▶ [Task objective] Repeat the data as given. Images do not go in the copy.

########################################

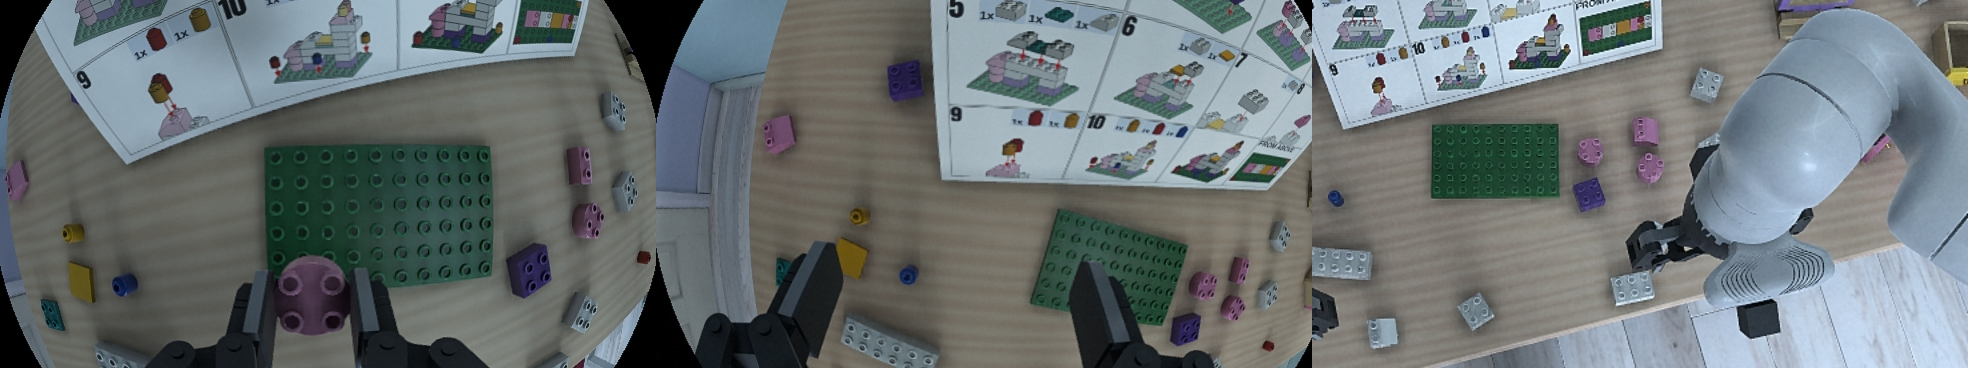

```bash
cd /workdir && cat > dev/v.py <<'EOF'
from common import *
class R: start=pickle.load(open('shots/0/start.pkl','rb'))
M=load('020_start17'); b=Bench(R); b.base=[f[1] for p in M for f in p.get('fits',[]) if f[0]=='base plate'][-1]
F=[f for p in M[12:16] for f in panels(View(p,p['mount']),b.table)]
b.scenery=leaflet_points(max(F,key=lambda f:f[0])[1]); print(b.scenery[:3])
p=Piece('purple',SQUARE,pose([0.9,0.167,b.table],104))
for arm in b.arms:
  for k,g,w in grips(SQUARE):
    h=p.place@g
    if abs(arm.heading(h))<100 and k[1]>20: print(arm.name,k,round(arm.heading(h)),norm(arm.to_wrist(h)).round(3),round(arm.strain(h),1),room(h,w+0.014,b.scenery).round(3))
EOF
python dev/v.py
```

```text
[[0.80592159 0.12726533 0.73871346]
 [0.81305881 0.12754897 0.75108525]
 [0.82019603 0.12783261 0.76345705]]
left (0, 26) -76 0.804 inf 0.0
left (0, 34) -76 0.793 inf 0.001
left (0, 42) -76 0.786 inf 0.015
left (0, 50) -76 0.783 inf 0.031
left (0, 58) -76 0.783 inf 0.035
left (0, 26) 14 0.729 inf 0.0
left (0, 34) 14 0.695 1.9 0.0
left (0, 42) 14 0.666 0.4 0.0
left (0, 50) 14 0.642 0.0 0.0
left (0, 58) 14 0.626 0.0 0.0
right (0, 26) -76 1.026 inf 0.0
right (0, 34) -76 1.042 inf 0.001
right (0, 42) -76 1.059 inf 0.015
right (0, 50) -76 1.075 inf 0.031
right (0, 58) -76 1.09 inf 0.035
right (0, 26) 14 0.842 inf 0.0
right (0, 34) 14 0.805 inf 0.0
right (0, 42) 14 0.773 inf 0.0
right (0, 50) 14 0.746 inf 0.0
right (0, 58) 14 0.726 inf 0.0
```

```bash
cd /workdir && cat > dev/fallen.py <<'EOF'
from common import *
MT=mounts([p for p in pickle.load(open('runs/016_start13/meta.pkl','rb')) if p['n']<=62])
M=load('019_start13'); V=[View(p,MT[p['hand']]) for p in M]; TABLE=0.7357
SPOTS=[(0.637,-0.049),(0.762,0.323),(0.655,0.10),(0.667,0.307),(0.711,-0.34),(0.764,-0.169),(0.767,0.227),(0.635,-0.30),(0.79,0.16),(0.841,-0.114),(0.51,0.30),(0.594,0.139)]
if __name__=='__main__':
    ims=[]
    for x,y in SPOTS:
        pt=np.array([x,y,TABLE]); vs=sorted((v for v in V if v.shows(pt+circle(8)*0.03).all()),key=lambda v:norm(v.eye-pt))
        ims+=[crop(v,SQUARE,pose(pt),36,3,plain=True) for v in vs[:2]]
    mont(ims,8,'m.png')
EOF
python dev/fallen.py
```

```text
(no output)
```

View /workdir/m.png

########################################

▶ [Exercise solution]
```bash
cd /workdir && cat > dev/v.py <<'EOF'
from common import *
class R: start=pickle.load(open('shots/0/start.pkl','rb'))
M=load('020_start17'); b=Bench(R); b.base=[f[1] for p in M for f in p.get('fits',[]) if f[0]=='base plate'][-1]
F=[f for p in M[12:16] for f in panels(View(p,p['mount']),b.table)]
b.scenery=leaflet_points(max(F,key=lambda f:f[0])[1]); print(b.scenery[:3])
p=Piece('purple',SQUARE,pose([0.9,0.167,b.table],104))
for arm in b.arms:
  for k,g,w in grips(SQUARE):
    h=p.place@g
    if abs(arm.heading(h))<100 and k[1]>20: print(arm.name,k,round(arm.heading(h)),norm(arm.to_wrist(h)).round(3),round(arm.strain(h),1),room(h,w+0.014,b.scenery).round(3))
EOF
python dev/v.py
```

```text
[[0.80592159 0.12726533 0.73871346]
 [0.81305881 0.12754897 0.75108525]
 [0.82019603 0.12783261 0.76345705]]
left (0, 26) -76 0.804 inf 0.0
left (0, 34) -76 0.793 inf 0.001
left (0, 42) -76 0.786 inf 0.015
left (0, 50) -76 0.783 inf 0.031
left (0, 58) -76 0.783 inf 0.035
left (0, 26) 14 0.729 inf 0.0
left (0, 34) 14 0.695 1.9 0.0
left (0, 42) 14 0.666 0.4 0.0
left (0, 50) 14 0.642 0.0 0.0
left (0, 58) 14 0.626 0.0 0.0
right (0, 26) -76 1.026 inf 0.0
right (0, 34) -76 1.042 inf 0.001
right (0, 42) -76 1.059 inf 0.015
right (0, 50) -76 1.075 inf 0.031
right (0, 58) -76 1.09 inf 0.035
right (0, 26) 14 0.842 inf 0.0
right (0, 34) 14 0.805 inf 0.0
right (0, 42) 14 0.773 inf 0.0
right (0, 50) 14 0.746 inf 0.0
right (0, 58) 14 0.726 inf 0.0
```

```bash
cd /workdir && cat > dev/fallen.py <<'EOF'
from common import *
MT=mounts([p for p in pickle.load(open('runs/016_start13/meta.pkl','rb')) if p['n']<=62])
M=load('019_start13'); V=[View(p,MT[p['hand']]) for p in M]; TABLE=0.7357
SPOTS=[(0.637,-0.049),(0.762,0.323),(0.655,0.10),(0.667,0.307),(0.711,-0.34),(0.764,-0.169),(0.767,0.227),(0.635,-0.30),(0.79,0.16),(0.841,-0.114),(0.51,0.30),(0.594,0.139)]
if __name__=='__main__':
    ims=[]
    for x,y in SPOTS:
        pt=np.array([x,y,TABLE]); vs=sorted((v for v in V if v.shows(pt+circle(8)*0.03).all()),key=lambda v:norm(v.eye-pt))
        ims+=[crop(v,SQUARE,pose(pt),36,3,plain=True) for v in vs[:2]]
    mont(ims,8,'m.png')
EOF
python dev/fallen.py
```

```text
(no output)
```

View /workdir/m.png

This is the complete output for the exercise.